Anistia vergonhosa
Anistia vergonhosa

janeiro de 2023 | Foto: Marcelo Camargo/Agência Brasil
Vamos falar sério: anistiar os golpistas de 8 de janeiro de 2023 seria uma vergonha. Nada mais absurdo. Quase um prêmio para os vândalos que destruíram patrimônio público nos palácios de Brasília. Tudo isso para livrar a cara do chefe do bando, o capitão Jair Bolsonaro, que ainda sonha em concorrer à presidência da república em 2026. Quatro anos de estrago não lhe bastaram. Como o seu ídolo, o perigoso Donald Trump, ele quer mais. Por isso, pede que o parlamento anule condenações e passe a borracha num passado tão recente quanto assustador. As penas até agora aplicadas são muito altas? Pode ser.

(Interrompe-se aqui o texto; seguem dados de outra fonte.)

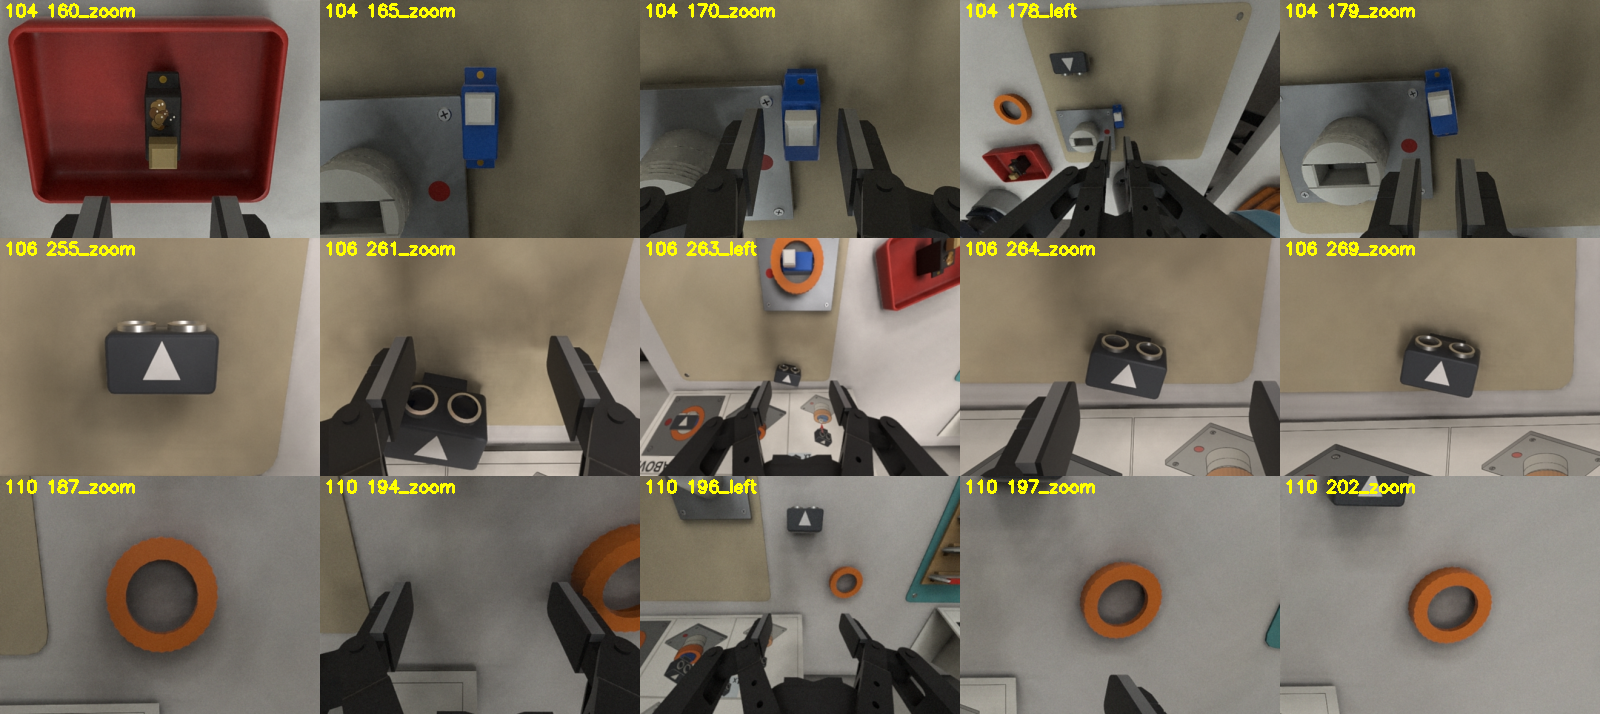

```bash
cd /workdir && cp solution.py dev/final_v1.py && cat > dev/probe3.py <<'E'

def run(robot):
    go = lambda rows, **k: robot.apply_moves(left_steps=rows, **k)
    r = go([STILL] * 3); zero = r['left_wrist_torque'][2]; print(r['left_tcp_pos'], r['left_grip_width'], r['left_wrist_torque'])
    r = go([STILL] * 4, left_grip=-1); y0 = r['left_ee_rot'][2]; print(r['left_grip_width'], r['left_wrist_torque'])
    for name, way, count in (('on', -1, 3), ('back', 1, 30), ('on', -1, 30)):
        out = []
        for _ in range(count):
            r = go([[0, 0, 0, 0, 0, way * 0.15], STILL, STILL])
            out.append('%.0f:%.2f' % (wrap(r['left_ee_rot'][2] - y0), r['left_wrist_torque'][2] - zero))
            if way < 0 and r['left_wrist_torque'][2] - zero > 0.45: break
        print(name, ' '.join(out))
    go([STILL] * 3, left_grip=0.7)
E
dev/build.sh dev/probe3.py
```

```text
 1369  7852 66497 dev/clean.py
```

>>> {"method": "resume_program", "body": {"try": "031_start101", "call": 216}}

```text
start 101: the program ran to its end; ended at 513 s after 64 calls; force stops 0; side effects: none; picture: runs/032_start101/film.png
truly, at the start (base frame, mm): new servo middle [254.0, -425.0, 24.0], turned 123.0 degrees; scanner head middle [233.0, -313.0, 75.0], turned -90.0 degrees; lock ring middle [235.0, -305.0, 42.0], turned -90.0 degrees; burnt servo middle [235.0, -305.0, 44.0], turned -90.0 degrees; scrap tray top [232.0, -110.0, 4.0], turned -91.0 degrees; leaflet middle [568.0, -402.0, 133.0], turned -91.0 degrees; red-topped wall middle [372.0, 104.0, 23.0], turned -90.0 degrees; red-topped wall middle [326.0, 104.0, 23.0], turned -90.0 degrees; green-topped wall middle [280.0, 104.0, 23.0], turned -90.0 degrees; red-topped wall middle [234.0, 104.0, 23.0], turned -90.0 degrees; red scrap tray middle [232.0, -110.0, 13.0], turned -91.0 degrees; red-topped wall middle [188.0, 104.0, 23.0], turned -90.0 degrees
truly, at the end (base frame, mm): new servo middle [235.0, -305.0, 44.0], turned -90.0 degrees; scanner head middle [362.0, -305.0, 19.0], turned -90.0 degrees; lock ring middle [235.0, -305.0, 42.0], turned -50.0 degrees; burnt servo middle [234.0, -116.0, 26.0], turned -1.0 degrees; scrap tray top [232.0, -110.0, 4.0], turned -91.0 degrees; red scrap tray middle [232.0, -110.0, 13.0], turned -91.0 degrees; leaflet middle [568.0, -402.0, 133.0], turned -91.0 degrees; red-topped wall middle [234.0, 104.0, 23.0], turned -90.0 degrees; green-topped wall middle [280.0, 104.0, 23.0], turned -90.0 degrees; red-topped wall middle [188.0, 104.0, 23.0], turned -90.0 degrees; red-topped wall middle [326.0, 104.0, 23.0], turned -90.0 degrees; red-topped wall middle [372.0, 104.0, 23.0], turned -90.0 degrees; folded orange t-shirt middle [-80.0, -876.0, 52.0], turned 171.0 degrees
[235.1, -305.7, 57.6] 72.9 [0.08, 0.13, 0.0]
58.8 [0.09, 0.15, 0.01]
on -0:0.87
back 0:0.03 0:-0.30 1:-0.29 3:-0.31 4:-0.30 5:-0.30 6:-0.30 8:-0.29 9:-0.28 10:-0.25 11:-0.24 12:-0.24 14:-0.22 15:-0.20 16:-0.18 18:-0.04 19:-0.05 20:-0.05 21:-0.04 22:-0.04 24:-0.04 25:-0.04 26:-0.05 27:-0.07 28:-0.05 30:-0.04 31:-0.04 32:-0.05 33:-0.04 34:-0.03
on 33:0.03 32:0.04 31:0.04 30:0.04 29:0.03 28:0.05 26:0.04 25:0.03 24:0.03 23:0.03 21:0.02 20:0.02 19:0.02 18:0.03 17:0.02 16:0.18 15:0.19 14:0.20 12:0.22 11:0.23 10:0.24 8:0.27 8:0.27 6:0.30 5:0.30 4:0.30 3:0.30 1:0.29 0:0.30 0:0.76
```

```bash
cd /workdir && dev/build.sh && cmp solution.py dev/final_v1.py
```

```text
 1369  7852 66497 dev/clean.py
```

Talvez se pudesse condenar a arraia-miúda manipulada que se comportou como uma horda naquele janeiro inesquecível a penas de quatro a oito anos de cadeia. Já os generais golpistas e outros cabeças da conspiração merecem bem uns doze anos. Para Jair Bolsonaro, o inspirador de tudo, a pena não pode ser inferior a 17 anos. Ficaria de bom tamanho. Golpe de Estado é algo gravíssimo. Se funciona, condena o país a anos de sofrimento, como aconteceu com o golpe midiático-civil-militar de 1964. Se não funciona, se fica como tentativa, deve ser severamente punido para dissuadir outras apostas.
Bolsonaro sabia de tudo, participou de tudo, deixou rabo para todo lado, fugiu para os Estados Unidos com a cabeça cheia de planos: voltaria como salvador, carregado nos braços dos golpistas e reinaria com plenos poderes, capitão presidente, realizando seu sonho de igualar-se aos generais presidentes da sua ditadura de estimação. Jair Bolsonaro queria ser ditador. A democracia para ele é só um instrumento para chegar ao poder e nele ficar. Falhou. A preparação do golpe foi tão tosca que só podia dar errado. Como o parlamento está dominado por bolsonaristas não é de duvidar que ele obtenha perdão para todos e para si. A tal anistia só serviria para atolar o país.
O bolsonarismo fez e faz mal ao Brasil. Não se trata de um programa civilizatório nem de uma plataforma de gestão racional do país, mas simplesmente de um apanhado de ressentimentos com potencial mobilizador de massas. Ressentimento contra todos os movimentos de emancipação e de revelação das formas tradicionais de exercício do poder contra os que não o possuem. O bolsonarismo é a ideologia do macho branco patriarcal, patrimonialista e clientelista. A sua meta é a salvação do legado de dominação dos últimos séculos no Brasil. Dito assim, parece clichê. A verdade do bolsonarismo tem esse ar caricatural. Nada se pode fazer que não seja enunciá-la como é.
O bolsonarismo precisa mais do que nunca de Jair Bolsonaro. Ainda não apareceu ninguém com a força caricatural que ele detém. Não se forja uma caricatura tão eficiente em laboratório. A identificação das pessoas com Bolsonaro se dá no nível primário da recompensa que parecia impossível, como ser feliz por chupar o dedo. Não há no Brasil uma caricatura capaz de substituir Bolsonaro com o mesmo poder de sedução pelo grotesco. Daí a importância da anistia. O bolsonarismo sem Bolsonaro perde o aspecto fundamental do seu fascínio: a tosquice.